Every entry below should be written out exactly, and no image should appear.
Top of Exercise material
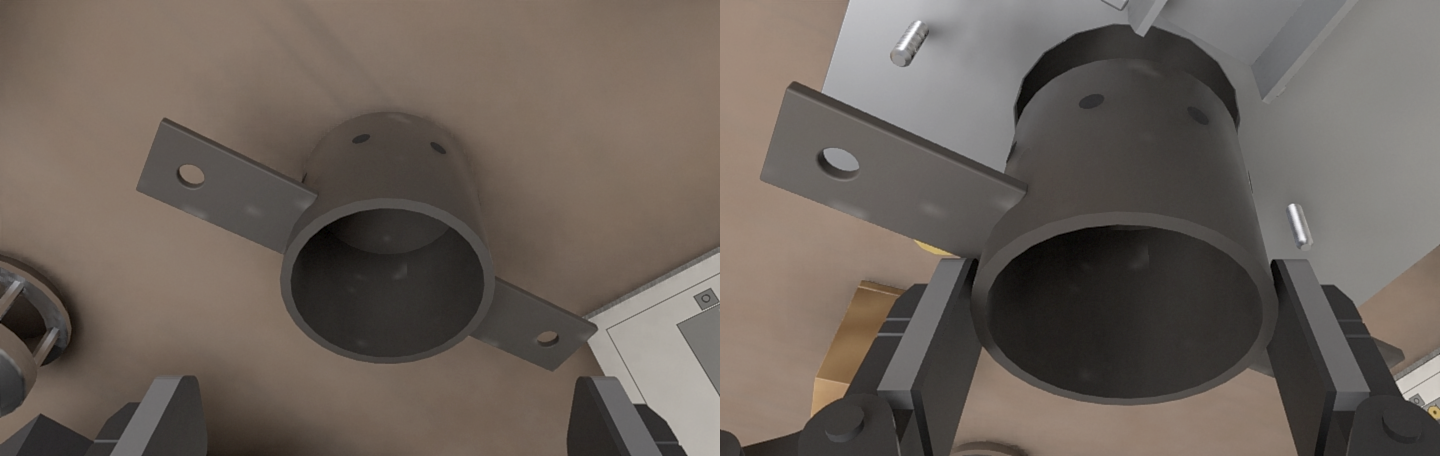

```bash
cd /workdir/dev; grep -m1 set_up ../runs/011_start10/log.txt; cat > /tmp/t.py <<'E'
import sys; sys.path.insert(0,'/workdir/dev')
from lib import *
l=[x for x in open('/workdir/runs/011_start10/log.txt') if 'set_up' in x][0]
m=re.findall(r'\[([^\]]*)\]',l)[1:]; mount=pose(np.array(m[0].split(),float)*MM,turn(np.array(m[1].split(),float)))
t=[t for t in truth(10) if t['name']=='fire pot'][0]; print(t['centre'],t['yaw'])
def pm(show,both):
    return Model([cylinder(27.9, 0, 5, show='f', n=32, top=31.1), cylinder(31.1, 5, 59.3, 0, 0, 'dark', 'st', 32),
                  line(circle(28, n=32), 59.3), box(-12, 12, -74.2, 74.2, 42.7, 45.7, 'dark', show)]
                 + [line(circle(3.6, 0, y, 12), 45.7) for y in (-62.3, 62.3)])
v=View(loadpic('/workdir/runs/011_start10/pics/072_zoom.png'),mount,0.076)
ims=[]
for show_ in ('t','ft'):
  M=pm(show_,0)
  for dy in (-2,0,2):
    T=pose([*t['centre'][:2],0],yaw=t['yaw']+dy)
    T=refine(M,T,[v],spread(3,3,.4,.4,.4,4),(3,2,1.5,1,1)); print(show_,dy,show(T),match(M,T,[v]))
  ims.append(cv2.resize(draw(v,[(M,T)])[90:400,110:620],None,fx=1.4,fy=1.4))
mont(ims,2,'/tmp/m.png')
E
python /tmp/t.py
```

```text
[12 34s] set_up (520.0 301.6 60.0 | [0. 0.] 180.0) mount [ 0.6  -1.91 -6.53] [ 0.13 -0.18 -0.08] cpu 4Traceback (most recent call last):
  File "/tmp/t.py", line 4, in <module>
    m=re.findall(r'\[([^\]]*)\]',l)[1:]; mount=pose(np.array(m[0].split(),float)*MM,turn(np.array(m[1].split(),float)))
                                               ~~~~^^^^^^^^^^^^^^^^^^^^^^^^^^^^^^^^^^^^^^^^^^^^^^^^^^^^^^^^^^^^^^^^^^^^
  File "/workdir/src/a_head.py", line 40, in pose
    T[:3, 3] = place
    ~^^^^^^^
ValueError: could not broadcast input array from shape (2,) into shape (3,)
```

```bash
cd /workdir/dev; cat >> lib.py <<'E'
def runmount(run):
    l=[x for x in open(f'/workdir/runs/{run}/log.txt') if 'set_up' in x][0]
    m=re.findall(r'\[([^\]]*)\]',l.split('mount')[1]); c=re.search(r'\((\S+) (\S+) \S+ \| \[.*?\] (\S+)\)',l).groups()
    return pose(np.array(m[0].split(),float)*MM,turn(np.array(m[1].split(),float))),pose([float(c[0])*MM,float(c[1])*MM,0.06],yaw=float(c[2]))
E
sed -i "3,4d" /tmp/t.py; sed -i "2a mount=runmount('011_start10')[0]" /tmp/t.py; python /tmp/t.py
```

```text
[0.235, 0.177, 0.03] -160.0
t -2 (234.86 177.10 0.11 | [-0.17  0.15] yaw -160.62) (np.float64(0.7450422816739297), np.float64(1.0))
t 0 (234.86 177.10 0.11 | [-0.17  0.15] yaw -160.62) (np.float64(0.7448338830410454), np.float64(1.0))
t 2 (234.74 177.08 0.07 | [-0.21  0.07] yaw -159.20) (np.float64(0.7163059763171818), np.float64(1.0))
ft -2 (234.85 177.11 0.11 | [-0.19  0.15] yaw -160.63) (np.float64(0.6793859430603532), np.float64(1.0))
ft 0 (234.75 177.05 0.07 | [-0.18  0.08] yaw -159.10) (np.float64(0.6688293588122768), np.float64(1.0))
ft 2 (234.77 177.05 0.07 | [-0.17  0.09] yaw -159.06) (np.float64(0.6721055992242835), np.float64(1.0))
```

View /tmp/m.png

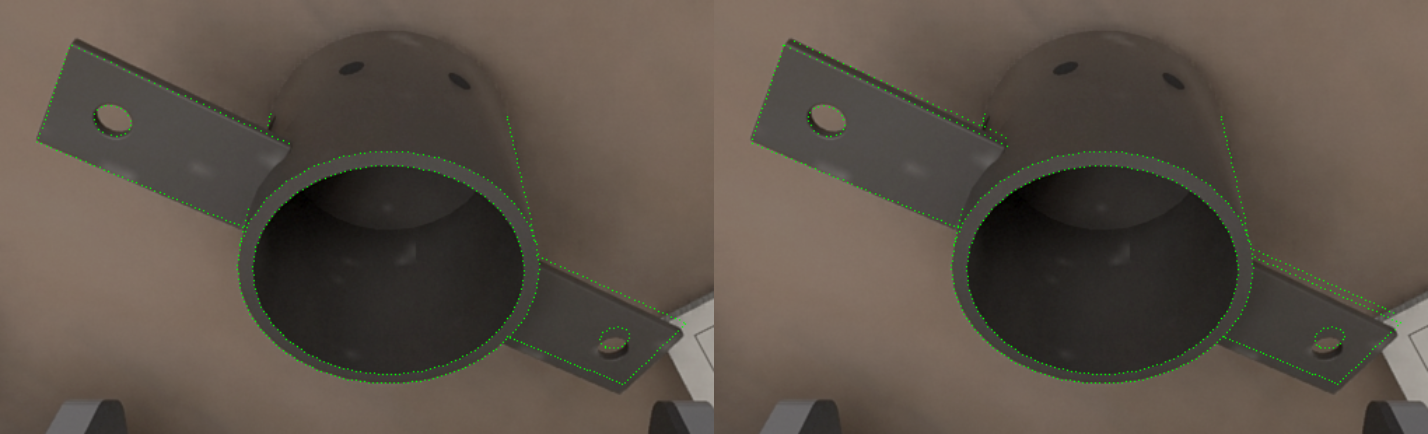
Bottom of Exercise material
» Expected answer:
```bash
cd /workdir/dev; grep -m1 set_up ../runs/011_start10/log.txt; cat > /tmp/t.py <<'E'
import sys; sys.path.insert(0,'/workdir/dev')
from lib import *
l=[x for x in open('/workdir/runs/011_start10/log.txt') if 'set_up' in x][0]
m=re.findall(r'\[([^\]]*)\]',l)[1:]; mount=pose(np.array(m[0].split(),float)*MM,turn(np.array(m[1].split(),float)))
t=[t for t in truth(10) if t['name']=='fire pot'][0]; print(t['centre'],t['yaw'])
def pm(show,both):
    return Model([cylinder(27.9, 0, 5, show='f', n=32, top=31.1), cylinder(31.1, 5, 59.3, 0, 0, 'dark', 'st', 32),
                  line(circle(28, n=32), 59.3), box(-12, 12, -74.2, 74.2, 42.7, 45.7, 'dark', show)]
                 + [line(circle(3.6, 0, y, 12), 45.7) for y in (-62.3, 62.3)])
v=View(loadpic('/workdir/runs/011_start10/pics/072_zoom.png'),mount,0.076)
ims=[]
for show_ in ('t','ft'):
  M=pm(show_,0)
  for dy in (-2,0,2):
    T=pose([*t['centre'][:2],0],yaw=t['yaw']+dy)
    T=refine(M,T,[v],spread(3,3,.4,.4,.4,4),(3,2,1.5,1,1)); print(show_,dy,show(T),match(M,T,[v]))
  ims.append(cv2.resize(draw(v,[(M,T)])[90:400,110:620],None,fx=1.4,fy=1.4))
mont(ims,2,'/tmp/m.png')
E
python /tmp/t.py
```

```text
[12 34s] set_up (520.0 301.6 60.0 | [0. 0.] 180.0) mount [ 0.6  -1.91 -6.53] [ 0.13 -0.18 -0.08] cpu 4Traceback (most recent call last):
  File "/tmp/t.py", line 4, in <module>
    m=re.findall(r'\[([^\]]*)\]',l)[1:]; mount=pose(np.array(m[0].split(),float)*MM,turn(np.array(m[1].split(),float)))
                                               ~~~~^^^^^^^^^^^^^^^^^^^^^^^^^^^^^^^^^^^^^^^^^^^^^^^^^^^^^^^^^^^^^^^^^^^^
  File "/workdir/src/a_head.py", line 40, in pose
    T[:3, 3] = place
    ~^^^^^^^
ValueError: could not broadcast input array from shape (2,) into shape (3,)
```

```bash
cd /workdir/dev; cat >> lib.py <<'E'
def runmount(run):
    l=[x for x in open(f'/workdir/runs/{run}/log.txt') if 'set_up' in x][0]
    m=re.findall(r'\[([^\]]*)\]',l.split('mount')[1]); c=re.search(r'\((\S+) (\S+) \S+ \| \[.*?\] (\S+)\)',l).groups()
    return pose(np.array(m[0].split(),float)*MM,turn(np.array(m[1].split(),float))),pose([float(c[0])*MM,float(c[1])*MM,0.06],yaw=float(c[2]))
E
sed -i "3,4d" /tmp/t.py; sed -i "2a mount=runmount('011_start10')[0]" /tmp/t.py; python /tmp/t.py
```

```text
[0.235, 0.177, 0.03] -160.0
t -2 (234.86 177.10 0.11 | [-0.17  0.15] yaw -160.62) (np.float64(0.7450422816739297), np.float64(1.0))
t 0 (234.86 177.10 0.11 | [-0.17  0.15] yaw -160.62) (np.float64(0.7448338830410454), np.float64(1.0))
t 2 (234.74 177.08 0.07 | [-0.21  0.07] yaw -159.20) (np.float64(0.7163059763171818), np.float64(1.0))
ft -2 (234.85 177.11 0.11 | [-0.19  0.15] yaw -160.63) (np.float64(0.6793859430603532), np.float64(1.0))
ft 0 (234.75 177.05 0.07 | [-0.18  0.08] yaw -159.10) (np.float64(0.6688293588122768), np.float64(1.0))
ft 2 (234.77 177.05 0.07 | [-0.17  0.09] yaw -159.06) (np.float64(0.6721055992242835), np.float64(1.0))
```

View /tmp/m.png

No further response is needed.